Monday, Apr. 08, 1996

ODD COUPLE

By RICHARD SCHICKEL

NOT SINCE IN THE HEAT OF THE Night has a good ole cracker had a culture shock like the one Earl Pilcher Jr. (Robert Duvall) receives in A Family Thing. It comes in the form of a deathbed letter from the woman he has always believed was his mother. In it she tells him that though he looks, acts and thinks white, he is half black, the product of a union six decades ago between his father and the family's African-American maid, who died giving birth to him. His adoptive mother's last wish is that he find his black half brother and make peace with him.

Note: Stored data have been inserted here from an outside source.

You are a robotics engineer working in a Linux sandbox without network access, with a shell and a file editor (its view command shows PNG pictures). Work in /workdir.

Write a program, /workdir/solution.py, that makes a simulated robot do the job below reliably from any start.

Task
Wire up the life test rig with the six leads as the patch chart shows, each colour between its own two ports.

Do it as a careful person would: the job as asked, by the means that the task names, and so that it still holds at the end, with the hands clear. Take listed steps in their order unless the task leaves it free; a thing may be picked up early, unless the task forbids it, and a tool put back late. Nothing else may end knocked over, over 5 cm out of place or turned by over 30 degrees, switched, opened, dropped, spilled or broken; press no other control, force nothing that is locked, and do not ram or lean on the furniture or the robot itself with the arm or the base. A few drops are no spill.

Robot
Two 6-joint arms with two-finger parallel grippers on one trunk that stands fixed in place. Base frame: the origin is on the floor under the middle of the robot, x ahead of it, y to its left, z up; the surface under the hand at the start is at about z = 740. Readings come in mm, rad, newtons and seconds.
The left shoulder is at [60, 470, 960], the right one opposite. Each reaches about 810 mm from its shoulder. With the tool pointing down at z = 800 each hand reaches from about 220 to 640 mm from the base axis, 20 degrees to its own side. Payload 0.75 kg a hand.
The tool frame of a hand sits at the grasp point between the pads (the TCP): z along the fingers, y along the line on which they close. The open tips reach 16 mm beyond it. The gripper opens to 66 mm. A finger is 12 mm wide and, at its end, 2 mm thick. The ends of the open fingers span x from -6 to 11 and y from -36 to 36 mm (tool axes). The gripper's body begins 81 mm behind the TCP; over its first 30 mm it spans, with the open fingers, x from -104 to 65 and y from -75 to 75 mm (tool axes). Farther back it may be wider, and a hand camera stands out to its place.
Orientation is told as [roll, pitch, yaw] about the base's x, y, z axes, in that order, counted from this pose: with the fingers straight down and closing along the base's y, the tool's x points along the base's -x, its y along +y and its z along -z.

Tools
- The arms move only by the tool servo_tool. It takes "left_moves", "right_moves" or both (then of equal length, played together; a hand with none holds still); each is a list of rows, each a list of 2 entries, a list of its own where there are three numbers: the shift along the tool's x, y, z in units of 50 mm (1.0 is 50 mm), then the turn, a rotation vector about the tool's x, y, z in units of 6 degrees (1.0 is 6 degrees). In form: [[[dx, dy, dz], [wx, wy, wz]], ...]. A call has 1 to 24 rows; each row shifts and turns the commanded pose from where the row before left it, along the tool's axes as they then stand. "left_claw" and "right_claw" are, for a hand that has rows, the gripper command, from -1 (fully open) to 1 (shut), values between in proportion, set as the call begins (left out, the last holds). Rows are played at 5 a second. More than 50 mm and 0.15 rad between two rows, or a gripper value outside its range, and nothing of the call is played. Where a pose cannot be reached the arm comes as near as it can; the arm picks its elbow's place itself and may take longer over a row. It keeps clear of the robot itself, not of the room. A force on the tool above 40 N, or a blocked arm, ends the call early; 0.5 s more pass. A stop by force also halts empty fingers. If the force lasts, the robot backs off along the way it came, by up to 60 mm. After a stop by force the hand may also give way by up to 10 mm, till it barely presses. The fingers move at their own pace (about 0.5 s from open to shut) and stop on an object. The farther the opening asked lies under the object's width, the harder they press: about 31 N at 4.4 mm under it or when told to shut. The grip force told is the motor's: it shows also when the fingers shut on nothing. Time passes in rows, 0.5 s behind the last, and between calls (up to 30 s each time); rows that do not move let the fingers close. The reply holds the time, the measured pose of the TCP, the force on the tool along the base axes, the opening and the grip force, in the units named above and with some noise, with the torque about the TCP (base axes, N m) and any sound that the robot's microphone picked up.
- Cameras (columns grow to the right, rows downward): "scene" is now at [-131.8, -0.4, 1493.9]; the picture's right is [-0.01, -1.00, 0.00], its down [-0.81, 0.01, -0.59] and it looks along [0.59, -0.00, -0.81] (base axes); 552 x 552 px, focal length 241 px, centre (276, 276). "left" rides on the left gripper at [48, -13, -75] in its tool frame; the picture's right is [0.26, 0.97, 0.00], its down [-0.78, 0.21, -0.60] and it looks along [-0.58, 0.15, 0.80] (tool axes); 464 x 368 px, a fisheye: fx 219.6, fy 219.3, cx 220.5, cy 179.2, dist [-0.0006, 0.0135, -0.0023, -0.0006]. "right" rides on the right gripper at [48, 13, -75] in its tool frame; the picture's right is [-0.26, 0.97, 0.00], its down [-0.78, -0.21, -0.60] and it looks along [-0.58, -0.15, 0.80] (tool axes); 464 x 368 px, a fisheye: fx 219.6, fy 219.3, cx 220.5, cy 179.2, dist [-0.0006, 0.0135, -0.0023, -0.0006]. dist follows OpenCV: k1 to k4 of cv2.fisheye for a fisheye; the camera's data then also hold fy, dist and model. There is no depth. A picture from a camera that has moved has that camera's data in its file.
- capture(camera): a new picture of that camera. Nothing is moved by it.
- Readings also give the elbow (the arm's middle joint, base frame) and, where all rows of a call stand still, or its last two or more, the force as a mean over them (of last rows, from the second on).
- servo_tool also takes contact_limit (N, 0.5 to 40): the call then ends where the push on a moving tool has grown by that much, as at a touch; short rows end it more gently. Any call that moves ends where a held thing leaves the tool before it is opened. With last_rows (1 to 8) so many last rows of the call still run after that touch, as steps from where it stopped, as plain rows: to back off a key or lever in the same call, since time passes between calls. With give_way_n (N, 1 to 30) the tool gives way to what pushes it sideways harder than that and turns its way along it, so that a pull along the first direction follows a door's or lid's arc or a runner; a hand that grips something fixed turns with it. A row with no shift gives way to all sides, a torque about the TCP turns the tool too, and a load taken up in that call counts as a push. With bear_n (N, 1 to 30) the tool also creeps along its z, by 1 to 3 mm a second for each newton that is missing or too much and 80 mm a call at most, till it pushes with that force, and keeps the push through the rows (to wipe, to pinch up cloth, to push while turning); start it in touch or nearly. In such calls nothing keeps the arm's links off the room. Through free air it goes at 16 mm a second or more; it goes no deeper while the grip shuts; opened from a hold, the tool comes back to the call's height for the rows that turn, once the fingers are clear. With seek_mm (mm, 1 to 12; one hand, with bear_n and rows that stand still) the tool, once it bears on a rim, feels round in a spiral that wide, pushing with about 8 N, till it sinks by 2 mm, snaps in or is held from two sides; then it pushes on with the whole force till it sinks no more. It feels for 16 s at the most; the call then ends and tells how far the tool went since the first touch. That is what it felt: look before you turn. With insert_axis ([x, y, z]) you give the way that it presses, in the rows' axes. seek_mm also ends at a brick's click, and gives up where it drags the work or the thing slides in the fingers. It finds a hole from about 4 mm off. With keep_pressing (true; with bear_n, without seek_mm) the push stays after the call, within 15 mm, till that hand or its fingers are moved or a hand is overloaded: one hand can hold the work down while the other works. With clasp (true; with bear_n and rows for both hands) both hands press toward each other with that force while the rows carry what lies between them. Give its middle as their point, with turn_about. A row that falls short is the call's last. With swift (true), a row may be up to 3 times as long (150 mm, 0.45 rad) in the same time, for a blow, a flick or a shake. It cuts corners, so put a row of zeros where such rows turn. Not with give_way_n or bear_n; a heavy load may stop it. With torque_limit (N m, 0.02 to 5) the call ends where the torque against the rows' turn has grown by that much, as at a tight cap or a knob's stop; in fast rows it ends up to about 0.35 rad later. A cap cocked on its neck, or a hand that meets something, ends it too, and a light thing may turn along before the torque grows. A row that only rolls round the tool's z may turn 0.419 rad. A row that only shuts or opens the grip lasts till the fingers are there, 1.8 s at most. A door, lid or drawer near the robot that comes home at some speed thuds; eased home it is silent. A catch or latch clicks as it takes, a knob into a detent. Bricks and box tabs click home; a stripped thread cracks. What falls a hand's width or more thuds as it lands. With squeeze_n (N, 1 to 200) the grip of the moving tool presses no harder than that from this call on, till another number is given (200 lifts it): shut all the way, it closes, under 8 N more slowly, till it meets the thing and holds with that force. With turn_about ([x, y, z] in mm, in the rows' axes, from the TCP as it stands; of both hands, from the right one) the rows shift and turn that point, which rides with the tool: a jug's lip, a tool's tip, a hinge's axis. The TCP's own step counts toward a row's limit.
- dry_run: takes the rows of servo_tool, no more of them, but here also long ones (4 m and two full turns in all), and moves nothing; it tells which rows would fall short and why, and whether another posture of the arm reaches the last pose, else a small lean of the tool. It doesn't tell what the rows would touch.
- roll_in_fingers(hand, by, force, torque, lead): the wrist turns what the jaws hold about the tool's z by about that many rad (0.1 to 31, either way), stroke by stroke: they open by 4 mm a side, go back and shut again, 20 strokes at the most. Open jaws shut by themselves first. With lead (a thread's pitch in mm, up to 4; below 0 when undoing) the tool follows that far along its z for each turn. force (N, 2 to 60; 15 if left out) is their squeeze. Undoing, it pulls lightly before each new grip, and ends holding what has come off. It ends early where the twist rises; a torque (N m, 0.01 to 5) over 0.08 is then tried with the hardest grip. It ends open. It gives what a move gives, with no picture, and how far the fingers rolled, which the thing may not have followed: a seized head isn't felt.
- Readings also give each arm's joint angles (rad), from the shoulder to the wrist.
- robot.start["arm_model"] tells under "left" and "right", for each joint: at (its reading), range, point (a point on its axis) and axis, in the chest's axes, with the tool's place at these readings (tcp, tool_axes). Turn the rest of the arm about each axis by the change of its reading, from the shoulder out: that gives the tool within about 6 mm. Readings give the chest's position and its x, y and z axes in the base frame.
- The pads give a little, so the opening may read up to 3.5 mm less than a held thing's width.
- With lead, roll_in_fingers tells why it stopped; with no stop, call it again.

The finding is relatively easy; Ray Murdock (James Earl Jones) is a policeman in Chicago. Making peace is another matter; Ray knows how his mother died, was in fact present on that terrible night. Forgiving the white man who seduced her and the half brother whose breech birth killed her is not in his heart. Ray has hidden his long-denied anger beneath a smoothly affable manner. Earl is hiding his more recent astonishment under stony taciturnity. But big-city circumstances force him to take refuge in Ray's home, where his blind, wise, straight-talking aunt (Irma P. Hall) maneuvers the brothers toward reconciliation.

There is delicacy and restraint in all these performances as they ease a far-fetched premise toward believability under Richard Pearce's clear, cool direction. The script by Billy Bob Thornton and Tom Epperson is obviously a fairy-tale, but the unsentimental realism of its telling, combined with our profound need to believe in it just now, turns A Family Thing into a curiously affecting little movie.